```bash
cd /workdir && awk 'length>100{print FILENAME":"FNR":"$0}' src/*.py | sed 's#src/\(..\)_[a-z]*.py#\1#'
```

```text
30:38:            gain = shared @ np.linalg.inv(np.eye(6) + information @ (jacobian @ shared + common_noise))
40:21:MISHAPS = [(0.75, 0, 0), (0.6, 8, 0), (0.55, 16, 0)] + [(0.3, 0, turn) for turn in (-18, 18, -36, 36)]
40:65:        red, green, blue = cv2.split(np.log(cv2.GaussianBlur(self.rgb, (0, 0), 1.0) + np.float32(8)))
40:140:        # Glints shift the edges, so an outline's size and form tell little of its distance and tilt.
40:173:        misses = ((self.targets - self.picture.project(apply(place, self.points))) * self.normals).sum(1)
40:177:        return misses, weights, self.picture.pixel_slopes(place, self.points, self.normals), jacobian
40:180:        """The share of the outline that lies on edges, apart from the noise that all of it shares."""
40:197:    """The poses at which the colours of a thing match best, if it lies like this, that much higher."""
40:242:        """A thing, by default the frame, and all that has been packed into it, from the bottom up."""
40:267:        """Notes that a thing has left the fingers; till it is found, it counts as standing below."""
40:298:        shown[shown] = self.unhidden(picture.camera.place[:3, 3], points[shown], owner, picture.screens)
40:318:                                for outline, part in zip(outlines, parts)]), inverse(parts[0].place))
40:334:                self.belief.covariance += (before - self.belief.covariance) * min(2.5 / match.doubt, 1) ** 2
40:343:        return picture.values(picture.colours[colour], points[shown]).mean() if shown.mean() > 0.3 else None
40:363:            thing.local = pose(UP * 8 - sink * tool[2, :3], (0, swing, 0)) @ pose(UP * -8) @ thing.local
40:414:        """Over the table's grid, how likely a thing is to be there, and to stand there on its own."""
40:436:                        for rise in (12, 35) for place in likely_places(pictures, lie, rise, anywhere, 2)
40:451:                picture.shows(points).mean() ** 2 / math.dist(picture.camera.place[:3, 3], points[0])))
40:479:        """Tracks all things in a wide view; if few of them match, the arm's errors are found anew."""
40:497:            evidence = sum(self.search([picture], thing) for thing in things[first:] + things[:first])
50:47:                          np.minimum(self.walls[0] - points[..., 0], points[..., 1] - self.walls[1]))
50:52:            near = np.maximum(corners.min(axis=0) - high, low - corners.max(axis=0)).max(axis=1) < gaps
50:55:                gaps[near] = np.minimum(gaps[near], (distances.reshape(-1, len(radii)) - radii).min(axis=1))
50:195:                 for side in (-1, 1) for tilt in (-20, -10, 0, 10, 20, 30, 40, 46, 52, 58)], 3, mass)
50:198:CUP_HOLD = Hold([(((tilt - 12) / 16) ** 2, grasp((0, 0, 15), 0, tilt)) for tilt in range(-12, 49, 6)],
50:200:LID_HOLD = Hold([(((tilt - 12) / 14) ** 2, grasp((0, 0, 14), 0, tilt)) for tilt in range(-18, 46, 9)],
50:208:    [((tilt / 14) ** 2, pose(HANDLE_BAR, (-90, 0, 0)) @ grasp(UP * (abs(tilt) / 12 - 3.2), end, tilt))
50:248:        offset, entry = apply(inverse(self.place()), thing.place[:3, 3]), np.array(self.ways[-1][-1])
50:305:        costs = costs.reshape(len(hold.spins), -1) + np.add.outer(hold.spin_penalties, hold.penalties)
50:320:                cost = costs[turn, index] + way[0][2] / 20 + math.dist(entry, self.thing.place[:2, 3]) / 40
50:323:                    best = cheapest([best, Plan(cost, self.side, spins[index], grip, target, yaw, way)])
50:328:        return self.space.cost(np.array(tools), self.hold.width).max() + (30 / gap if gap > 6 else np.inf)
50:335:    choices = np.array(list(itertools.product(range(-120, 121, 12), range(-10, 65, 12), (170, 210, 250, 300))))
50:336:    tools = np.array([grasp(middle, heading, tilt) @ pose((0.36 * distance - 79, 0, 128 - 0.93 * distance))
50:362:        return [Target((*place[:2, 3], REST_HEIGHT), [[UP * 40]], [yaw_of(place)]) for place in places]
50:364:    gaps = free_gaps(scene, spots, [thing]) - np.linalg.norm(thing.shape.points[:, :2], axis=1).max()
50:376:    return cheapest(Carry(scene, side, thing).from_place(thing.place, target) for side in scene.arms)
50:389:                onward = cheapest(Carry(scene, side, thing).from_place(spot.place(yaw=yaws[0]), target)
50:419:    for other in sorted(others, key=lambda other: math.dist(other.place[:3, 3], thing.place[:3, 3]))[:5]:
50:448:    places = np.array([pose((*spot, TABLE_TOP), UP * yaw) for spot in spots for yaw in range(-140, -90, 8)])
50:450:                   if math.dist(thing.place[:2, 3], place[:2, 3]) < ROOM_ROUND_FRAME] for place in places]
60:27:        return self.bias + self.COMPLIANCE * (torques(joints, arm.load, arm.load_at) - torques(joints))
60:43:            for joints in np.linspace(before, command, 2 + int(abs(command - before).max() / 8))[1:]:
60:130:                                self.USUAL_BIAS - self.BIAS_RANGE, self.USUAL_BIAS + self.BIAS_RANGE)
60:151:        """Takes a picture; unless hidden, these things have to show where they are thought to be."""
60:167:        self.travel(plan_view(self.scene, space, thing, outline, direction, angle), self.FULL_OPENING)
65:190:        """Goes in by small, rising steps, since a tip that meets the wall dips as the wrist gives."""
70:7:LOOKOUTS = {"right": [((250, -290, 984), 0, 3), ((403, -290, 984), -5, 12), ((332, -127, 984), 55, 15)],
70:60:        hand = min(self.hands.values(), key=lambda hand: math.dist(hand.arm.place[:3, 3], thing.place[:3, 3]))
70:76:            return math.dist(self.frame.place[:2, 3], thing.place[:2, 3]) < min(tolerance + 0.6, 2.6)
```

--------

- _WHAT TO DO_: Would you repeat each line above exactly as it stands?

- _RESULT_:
```bash
cd /workdir && awk 'length>100{print FILENAME":"FNR":"$0}' src/*.py | sed 's#src/\(..\)_[a-z]*.py#\1#'
```

```text
30:38:            gain = shared @ np.linalg.inv(np.eye(6) + information @ (jacobian @ shared + common_noise))
40:21:MISHAPS = [(0.75, 0, 0), (0.6, 8, 0), (0.55, 16, 0)] + [(0.3, 0, turn) for turn in (-18, 18, -36, 36)]
40:65:        red, green, blue = cv2.split(np.log(cv2.GaussianBlur(self.rgb, (0, 0), 1.0) + np.float32(8)))
40:140:        # Glints shift the edges, so an outline's size and form tell little of its distance and tilt.
40:173:        misses = ((self.targets - self.picture.project(apply(place, self.points))) * self.normals).sum(1)
40:177:        return misses, weights, self.picture.pixel_slopes(place, self.points, self.normals), jacobian
40:180:        """The share of the outline that lies on edges, apart from the noise that all of it shares."""
40:197:    """The poses at which the colours of a thing match best, if it lies like this, that much higher."""
40:242:        """A thing, by default the frame, and all that has been packed into it, from the bottom up."""
40:267:        """Notes that a thing has left the fingers; till it is found, it counts as standing below."""
40:298:        shown[shown] = self.unhidden(picture.camera.place[:3, 3], points[shown], owner, picture.screens)
40:318:                                for outline, part in zip(outlines, parts)]), inverse(parts[0].place))
40:334:                self.belief.covariance += (before - self.belief.covariance) * min(2.5 / match.doubt, 1) ** 2
40:343:        return picture.values(picture.colours[colour], points[shown]).mean() if shown.mean() > 0.3 else None
40:363:            thing.local = pose(UP * 8 - sink * tool[2, :3], (0, swing, 0)) @ pose(UP * -8) @ thing.local
40:414:        """Over the table's grid, how likely a thing is to be there, and to stand there on its own."""
40:436:                        for rise in (12, 35) for place in likely_places(pictures, lie, rise, anywhere, 2)
40:451:                picture.shows(points).mean() ** 2 / math.dist(picture.camera.place[:3, 3], points[0])))
40:479:        """Tracks all things in a wide view; if few of them match, the arm's errors are found anew."""
40:497:            evidence = sum(self.search([picture], thing) for thing in things[first:] + things[:first])
50:47:                          np.minimum(self.walls[0] - points[..., 0], points[..., 1] - self.walls[1]))
50:52:            near = np.maximum(corners.min(axis=0) - high, low - corners.max(axis=0)).max(axis=1) < gaps
50:55:                gaps[near] = np.minimum(gaps[near], (distances.reshape(-1, len(radii)) - radii).min(axis=1))
50:195:                 for side in (-1, 1) for tilt in (-20, -10, 0, 10, 20, 30, 40, 46, 52, 58)], 3, mass)
50:198:CUP_HOLD = Hold([(((tilt - 12) / 16) ** 2, grasp((0, 0, 15), 0, tilt)) for tilt in range(-12, 49, 6)],
50:200:LID_HOLD = Hold([(((tilt - 12) / 14) ** 2, grasp((0, 0, 14), 0, tilt)) for tilt in range(-18, 46, 9)],
50:208:    [((tilt / 14) ** 2, pose(HANDLE_BAR, (-90, 0, 0)) @ grasp(UP * (abs(tilt) / 12 - 3.2), end, tilt))
50:248:        offset, entry = apply(inverse(self.place()), thing.place[:3, 3]), np.array(self.ways[-1][-1])
50:305:        costs = costs.reshape(len(hold.spins), -1) + np.add.outer(hold.spin_penalties, hold.penalties)
50:320:                cost = costs[turn, index] + way[0][2] / 20 + math.dist(entry, self.thing.place[:2, 3]) / 40
50:323:                    best = cheapest([best, Plan(cost, self.side, spins[index], grip, target, yaw, way)])
50:328:        return self.space.cost(np.array(tools), self.hold.width).max() + (30 / gap if gap > 6 else np.inf)
50:335:    choices = np.array(list(itertools.product(range(-120, 121, 12), range(-10, 65, 12), (170, 210, 250, 300))))
50:336:    tools = np.array([grasp(middle, heading, tilt) @ pose((0.36 * distance - 79, 0, 128 - 0.93 * distance))
50:362:        return [Target((*place[:2, 3], REST_HEIGHT), [[UP * 40]], [yaw_of(place)]) for place in places]
50:364:    gaps = free_gaps(scene, spots, [thing]) - np.linalg.norm(thing.shape.points[:, :2], axis=1).max()
50:376:    return cheapest(Carry(scene, side, thing).from_place(thing.place, target) for side in scene.arms)
50:389:                onward = cheapest(Carry(scene, side, thing).from_place(spot.place(yaw=yaws[0]), target)
50:419:    for other in sorted(others, key=lambda other: math.dist(other.place[:3, 3], thing.place[:3, 3]))[:5]:
50:448:    places = np.array([pose((*spot, TABLE_TOP), UP * yaw) for spot in spots for yaw in range(-140, -90, 8)])
50:450:                   if math.dist(thing.place[:2, 3], place[:2, 3]) < ROOM_ROUND_FRAME] for place in places]
60:27:        return self.bias + self.COMPLIANCE * (torques(joints, arm.load, arm.load_at) - torques(joints))
60:43:            for joints in np.linspace(before, command, 2 + int(abs(command - before).max() / 8))[1:]:
60:130:                                self.USUAL_BIAS - self.BIAS_RANGE, self.USUAL_BIAS + self.BIAS_RANGE)
60:151:        """Takes a picture; unless hidden, these things have to show where they are thought to be."""
60:167:        self.travel(plan_view(self.scene, space, thing, outline, direction, angle), self.FULL_OPENING)
65:190:        """Goes in by small, rising steps, since a tip that meets the wall dips as the wrist gives."""
70:7:LOOKOUTS = {"right": [((250, -290, 984), 0, 3), ((403, -290, 984), -5, 12), ((332, -127, 984), 55, 15)],
70:60:        hand = min(self.hands.values(), key=lambda hand: math.dist(hand.arm.place[:3, 3], thing.place[:3, 3]))
70:76:            return math.dist(self.frame.place[:2, 3], thing.place[:2, 3]) < min(tolerance + 0.6, 2.6)
```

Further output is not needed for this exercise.